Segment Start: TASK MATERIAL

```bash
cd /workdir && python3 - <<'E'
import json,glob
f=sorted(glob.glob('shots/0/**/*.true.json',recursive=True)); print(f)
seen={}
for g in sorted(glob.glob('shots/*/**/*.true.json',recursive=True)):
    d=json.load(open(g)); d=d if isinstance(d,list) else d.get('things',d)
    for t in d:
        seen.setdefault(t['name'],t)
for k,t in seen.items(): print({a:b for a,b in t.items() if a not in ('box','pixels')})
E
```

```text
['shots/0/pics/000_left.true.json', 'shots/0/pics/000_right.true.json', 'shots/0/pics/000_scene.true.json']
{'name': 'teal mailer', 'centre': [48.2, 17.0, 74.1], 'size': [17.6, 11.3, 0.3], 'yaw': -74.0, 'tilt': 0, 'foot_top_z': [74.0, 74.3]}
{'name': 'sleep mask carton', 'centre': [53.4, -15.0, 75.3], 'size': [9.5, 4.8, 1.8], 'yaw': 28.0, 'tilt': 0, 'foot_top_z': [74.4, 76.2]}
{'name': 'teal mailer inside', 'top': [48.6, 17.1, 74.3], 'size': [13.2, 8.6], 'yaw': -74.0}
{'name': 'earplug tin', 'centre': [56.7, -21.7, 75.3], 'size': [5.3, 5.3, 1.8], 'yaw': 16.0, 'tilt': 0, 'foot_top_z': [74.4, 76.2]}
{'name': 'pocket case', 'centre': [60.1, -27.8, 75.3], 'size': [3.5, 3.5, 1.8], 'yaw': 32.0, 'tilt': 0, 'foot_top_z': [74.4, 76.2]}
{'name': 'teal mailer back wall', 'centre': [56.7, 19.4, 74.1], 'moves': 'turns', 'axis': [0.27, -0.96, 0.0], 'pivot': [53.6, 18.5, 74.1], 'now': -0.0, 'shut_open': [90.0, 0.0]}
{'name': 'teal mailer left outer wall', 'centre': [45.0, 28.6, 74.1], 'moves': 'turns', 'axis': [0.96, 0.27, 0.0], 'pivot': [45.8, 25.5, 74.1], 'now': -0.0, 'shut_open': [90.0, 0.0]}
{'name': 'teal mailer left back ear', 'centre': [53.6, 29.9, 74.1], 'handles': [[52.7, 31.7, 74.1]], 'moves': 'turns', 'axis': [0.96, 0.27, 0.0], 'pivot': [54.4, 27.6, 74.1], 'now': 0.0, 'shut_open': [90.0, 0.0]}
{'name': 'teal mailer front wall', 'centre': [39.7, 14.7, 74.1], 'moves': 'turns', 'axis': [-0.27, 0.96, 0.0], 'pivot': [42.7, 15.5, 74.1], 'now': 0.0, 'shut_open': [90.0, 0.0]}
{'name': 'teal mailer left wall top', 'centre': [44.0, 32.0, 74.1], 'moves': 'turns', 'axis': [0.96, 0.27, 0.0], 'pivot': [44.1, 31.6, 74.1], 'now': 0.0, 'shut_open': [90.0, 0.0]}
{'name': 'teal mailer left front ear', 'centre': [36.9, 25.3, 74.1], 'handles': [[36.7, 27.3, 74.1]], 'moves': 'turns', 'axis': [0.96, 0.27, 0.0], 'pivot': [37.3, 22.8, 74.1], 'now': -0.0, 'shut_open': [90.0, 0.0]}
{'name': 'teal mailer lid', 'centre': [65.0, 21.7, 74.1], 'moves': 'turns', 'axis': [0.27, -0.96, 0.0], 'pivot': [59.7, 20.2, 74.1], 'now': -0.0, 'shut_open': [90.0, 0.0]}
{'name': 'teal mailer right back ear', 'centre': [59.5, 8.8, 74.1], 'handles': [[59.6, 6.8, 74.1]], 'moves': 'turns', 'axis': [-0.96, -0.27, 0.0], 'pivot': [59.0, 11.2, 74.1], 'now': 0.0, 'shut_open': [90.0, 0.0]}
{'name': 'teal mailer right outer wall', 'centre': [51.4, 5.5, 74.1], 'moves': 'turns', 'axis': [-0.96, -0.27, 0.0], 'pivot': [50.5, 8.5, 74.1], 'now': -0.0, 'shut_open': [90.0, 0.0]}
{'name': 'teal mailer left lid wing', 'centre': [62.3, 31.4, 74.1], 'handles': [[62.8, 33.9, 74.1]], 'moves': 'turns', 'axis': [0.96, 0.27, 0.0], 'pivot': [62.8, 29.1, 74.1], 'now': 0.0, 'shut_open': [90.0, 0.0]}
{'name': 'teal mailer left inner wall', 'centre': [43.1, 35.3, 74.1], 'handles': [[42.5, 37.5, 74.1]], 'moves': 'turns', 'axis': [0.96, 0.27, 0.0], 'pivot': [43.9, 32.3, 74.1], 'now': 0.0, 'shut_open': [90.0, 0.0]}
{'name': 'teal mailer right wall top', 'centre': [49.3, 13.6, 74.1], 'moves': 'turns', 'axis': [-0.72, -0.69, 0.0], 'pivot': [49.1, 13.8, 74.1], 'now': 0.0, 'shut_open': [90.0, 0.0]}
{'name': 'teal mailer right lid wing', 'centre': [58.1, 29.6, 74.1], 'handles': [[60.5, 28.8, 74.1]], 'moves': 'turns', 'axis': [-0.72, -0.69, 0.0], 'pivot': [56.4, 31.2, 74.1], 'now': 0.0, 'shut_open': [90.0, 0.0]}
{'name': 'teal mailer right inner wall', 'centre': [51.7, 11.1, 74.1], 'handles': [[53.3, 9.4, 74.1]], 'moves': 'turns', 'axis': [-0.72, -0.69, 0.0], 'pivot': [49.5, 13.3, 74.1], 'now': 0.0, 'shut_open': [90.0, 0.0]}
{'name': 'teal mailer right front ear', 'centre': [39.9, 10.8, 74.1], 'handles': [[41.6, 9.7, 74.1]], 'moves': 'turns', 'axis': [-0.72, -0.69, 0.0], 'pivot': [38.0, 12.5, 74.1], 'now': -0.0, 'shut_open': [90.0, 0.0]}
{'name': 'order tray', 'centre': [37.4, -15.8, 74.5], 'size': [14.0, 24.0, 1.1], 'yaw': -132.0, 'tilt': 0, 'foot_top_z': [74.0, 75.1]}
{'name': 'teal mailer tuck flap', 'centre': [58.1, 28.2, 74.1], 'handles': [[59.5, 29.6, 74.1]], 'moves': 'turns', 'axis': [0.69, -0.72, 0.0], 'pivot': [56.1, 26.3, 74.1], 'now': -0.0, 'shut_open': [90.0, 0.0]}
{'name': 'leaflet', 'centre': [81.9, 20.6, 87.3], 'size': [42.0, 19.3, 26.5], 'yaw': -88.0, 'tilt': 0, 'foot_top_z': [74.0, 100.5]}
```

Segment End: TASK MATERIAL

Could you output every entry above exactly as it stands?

```bash
cd /workdir && python3 - <<'E'
import json,glob
f=sorted(glob.glob('shots/0/**/*.true.json',recursive=True)); print(f)
seen={}
for g in sorted(glob.glob('shots/*/**/*.true.json',recursive=True)):
    d=json.load(open(g)); d=d if isinstance(d,list) else d.get('things',d)
    for t in d:
        seen.setdefault(t['name'],t)
for k,t in seen.items(): print({a:b for a,b in t.items() if a not in ('box','pixels')})
E
```

```text
['shots/0/pics/000_left.true.json', 'shots/0/pics/000_right.true.json', 'shots/0/pics/000_scene.true.json']
{'name': 'teal mailer', 'centre': [48.2, 17.0, 74.1], 'size': [17.6, 11.3, 0.3], 'yaw': -74.0, 'tilt': 0, 'foot_top_z': [74.0, 74.3]}
{'name': 'sleep mask carton', 'centre': [53.4, -15.0, 75.3], 'size': [9.5, 4.8, 1.8], 'yaw': 28.0, 'tilt': 0, 'foot_top_z': [74.4, 76.2]}
{'name': 'teal mailer inside', 'top': [48.6, 17.1, 74.3], 'size': [13.2, 8.6], 'yaw': -74.0}
{'name': 'earplug tin', 'centre': [56.7, -21.7, 75.3], 'size': [5.3, 5.3, 1.8], 'yaw': 16.0, 'tilt': 0, 'foot_top_z': [74.4, 76.2]}
{'name': 'pocket case', 'centre': [60.1, -27.8, 75.3], 'size': [3.5, 3.5, 1.8], 'yaw': 32.0, 'tilt': 0, 'foot_top_z': [74.4, 76.2]}
{'name': 'teal mailer back wall', 'centre': [56.7, 19.4, 74.1], 'moves': 'turns', 'axis': [0.27, -0.96, 0.0], 'pivot': [53.6, 18.5, 74.1], 'now': -0.0, 'shut_open': [90.0, 0.0]}
{'name': 'teal mailer left outer wall', 'centre': [45.0, 28.6, 74.1], 'moves': 'turns', 'axis': [0.96, 0.27, 0.0], 'pivot': [45.8, 25.5, 74.1], 'now': -0.0, 'shut_open': [90.0, 0.0]}
{'name': 'teal mailer left back ear', 'centre': [53.6, 29.9, 74.1], 'handles': [[52.7, 31.7, 74.1]], 'moves': 'turns', 'axis': [0.96, 0.27, 0.0], 'pivot': [54.4, 27.6, 74.1], 'now': 0.0, 'shut_open': [90.0, 0.0]}
{'name': 'teal mailer front wall', 'centre': [39.7, 14.7, 74.1], 'moves': 'turns', 'axis': [-0.27, 0.96, 0.0], 'pivot': [42.7, 15.5, 74.1], 'now': 0.0, 'shut_open': [90.0, 0.0]}
{'name': 'teal mailer left wall top', 'centre': [44.0, 32.0, 74.1], 'moves': 'turns', 'axis': [0.96, 0.27, 0.0], 'pivot': [44.1, 31.6, 74.1], 'now': 0.0, 'shut_open': [90.0, 0.0]}
{'name': 'teal mailer left front ear', 'centre': [36.9, 25.3, 74.1], 'handles': [[36.7, 27.3, 74.1]], 'moves': 'turns', 'axis': [0.96, 0.27, 0.0], 'pivot': [37.3, 22.8, 74.1], 'now': -0.0, 'shut_open': [90.0, 0.0]}
{'name': 'teal mailer lid', 'centre': [65.0, 21.7, 74.1], 'moves': 'turns', 'axis': [0.27, -0.96, 0.0], 'pivot': [59.7, 20.2, 74.1], 'now': -0.0, 'shut_open': [90.0, 0.0]}
{'name': 'teal mailer right back ear', 'centre': [59.5, 8.8, 74.1], 'handles': [[59.6, 6.8, 74.1]], 'moves': 'turns', 'axis': [-0.96, -0.27, 0.0], 'pivot': [59.0, 11.2, 74.1], 'now': 0.0, 'shut_open': [90.0, 0.0]}
{'name': 'teal mailer right outer wall', 'centre': [51.4, 5.5, 74.1], 'moves': 'turns', 'axis': [-0.96, -0.27, 0.0], 'pivot': [50.5, 8.5, 74.1], 'now': -0.0, 'shut_open': [90.0, 0.0]}
{'name': 'teal mailer left lid wing', 'centre': [62.3, 31.4, 74.1], 'handles': [[62.8, 33.9, 74.1]], 'moves': 'turns', 'axis': [0.96, 0.27, 0.0], 'pivot': [62.8, 29.1, 74.1], 'now': 0.0, 'shut_open': [90.0, 0.0]}
{'name': 'teal mailer left inner wall', 'centre': [43.1, 35.3, 74.1], 'handles': [[42.5, 37.5, 74.1]], 'moves': 'turns', 'axis': [0.96, 0.27, 0.0], 'pivot': [43.9, 32.3, 74.1], 'now': 0.0, 'shut_open': [90.0, 0.0]}
{'name': 'teal mailer right wall top', 'centre': [49.3, 13.6, 74.1], 'moves': 'turns', 'axis': [-0.72, -0.69, 0.0], 'pivot': [49.1, 13.8, 74.1], 'now': 0.0, 'shut_open': [90.0, 0.0]}
{'name': 'teal mailer right lid wing', 'centre': [58.1, 29.6, 74.1], 'handles': [[60.5, 28.8, 74.1]], 'moves': 'turns', 'axis': [-0.72, -0.69, 0.0], 'pivot': [56.4, 31.2, 74.1], 'now': 0.0, 'shut_open': [90.0, 0.0]}
{'name': 'teal mailer right inner wall', 'centre': [51.7, 11.1, 74.1], 'handles': [[53.3, 9.4, 74.1]], 'moves': 'turns', 'axis': [-0.72, -0.69, 0.0], 'pivot': [49.5, 13.3, 74.1], 'now': 0.0, 'shut_open': [90.0, 0.0]}
{'name': 'teal mailer right front ear', 'centre': [39.9, 10.8, 74.1], 'handles': [[41.6, 9.7, 74.1]], 'moves': 'turns', 'axis': [-0.72, -0.69, 0.0], 'pivot': [38.0, 12.5, 74.1], 'now': -0.0, 'shut_open': [90.0, 0.0]}
{'name': 'order tray', 'centre': [37.4, -15.8, 74.5], 'size': [14.0, 24.0, 1.1], 'yaw': -132.0, 'tilt': 0, 'foot_top_z': [74.0, 75.1]}
{'name': 'teal mailer tuck flap', 'centre': [58.1, 28.2, 74.1], 'handles': [[59.5, 29.6, 74.1]], 'moves': 'turns', 'axis': [0.69, -0.72, 0.0], 'pivot': [56.1, 26.3, 74.1], 'now': -0.0, 'shut_open': [90.0, 0.0]}
{'name': 'leaflet', 'centre': [81.9, 20.6, 87.3], 'size': [42.0, 19.3, 26.5], 'yaw': -88.0, 'tilt': 0, 'foot_top_z': [74.0, 100.5]}
```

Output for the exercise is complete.